Inside Iowa State
Aug. 29, 1997
Ag college seeks new standard of excellence
by Steve Jones
Iowa State's $300 million capital campaign, Campaign Destiny: To Become the Best, couldn't be more appropriately named for the College of Agriculture. The already-strong college will benefit from new or expanded programs, increased scholarship opportunities and much-needed construction projects.
"Campaign Destiny will have a major impact on the College of Agriculture," said David Topel, college dean. "The funds will provide our faculty and students many new opportunities to excel."

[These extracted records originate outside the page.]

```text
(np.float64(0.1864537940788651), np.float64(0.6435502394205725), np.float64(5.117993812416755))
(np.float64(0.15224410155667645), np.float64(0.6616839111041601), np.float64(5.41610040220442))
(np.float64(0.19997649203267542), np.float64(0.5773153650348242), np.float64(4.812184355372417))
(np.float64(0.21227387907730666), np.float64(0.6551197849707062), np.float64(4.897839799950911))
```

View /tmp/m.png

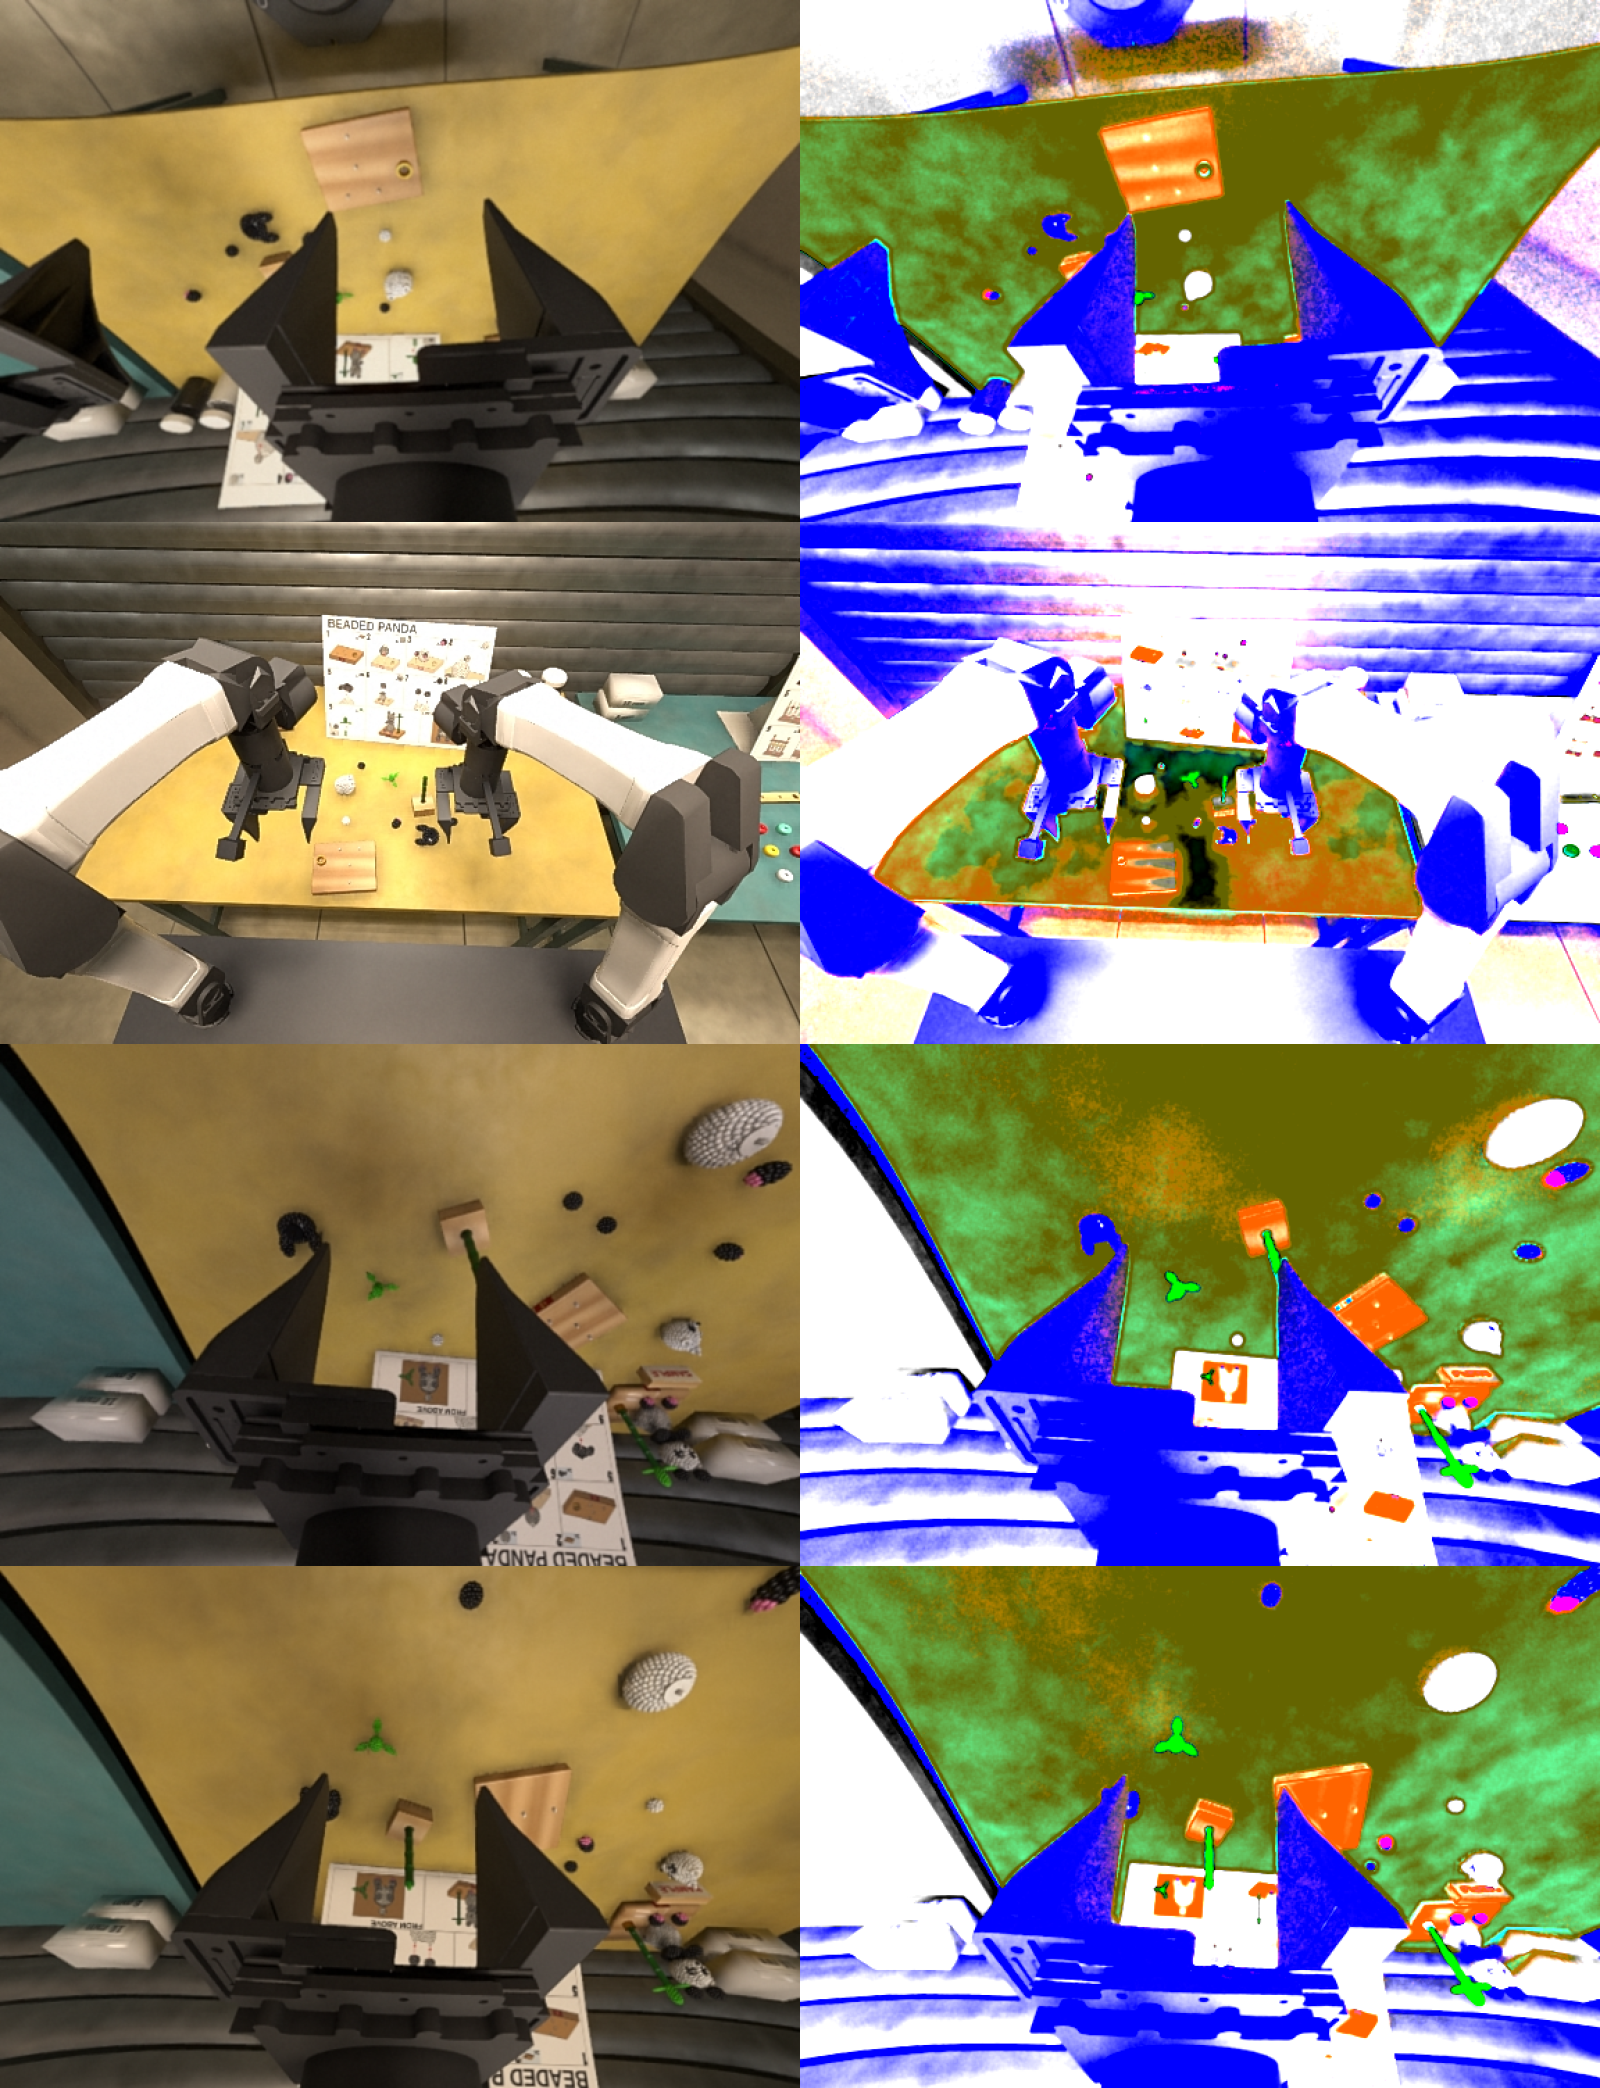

Just over half of the college's $67.6 million campaign goal was reached with a single gift. In September, President Martin Jischke announced a $34 million estate gift to the college from anonymous, long-time ISU supporters. The donation is the largest in the history of higher education in Iowa and thought to be the largest ever to a college of agriculture.
The bulk of the donation will go into an endowment to fund academic chairs, professorships, graduate fellowships, undergraduate scholarships, and research and teaching grants, Topel explained.
"Agriculture is one of the foundations of the land-grant movement," Jischke said. "This gift will help Iowa State build the best college of agriculture at any land-grant university in the United States, if not the world."
Nearly $45 million has been raised to date by the college during the campaign that ends in 2000.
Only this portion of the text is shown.